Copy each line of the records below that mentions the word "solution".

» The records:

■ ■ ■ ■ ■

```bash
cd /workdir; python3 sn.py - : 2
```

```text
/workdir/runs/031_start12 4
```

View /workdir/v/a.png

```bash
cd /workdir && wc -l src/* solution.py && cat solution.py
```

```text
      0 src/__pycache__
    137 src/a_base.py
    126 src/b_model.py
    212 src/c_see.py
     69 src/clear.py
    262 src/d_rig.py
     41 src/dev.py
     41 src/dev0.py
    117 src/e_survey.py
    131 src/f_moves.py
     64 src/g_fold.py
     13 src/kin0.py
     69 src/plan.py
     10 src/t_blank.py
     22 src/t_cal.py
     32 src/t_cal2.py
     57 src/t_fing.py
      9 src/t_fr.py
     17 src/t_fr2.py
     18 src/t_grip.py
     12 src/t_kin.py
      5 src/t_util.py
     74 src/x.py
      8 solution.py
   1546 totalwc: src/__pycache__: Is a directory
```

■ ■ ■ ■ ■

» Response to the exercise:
cd /workdir && wc -l src/* solution.py && cat solution.py
      8 solution.py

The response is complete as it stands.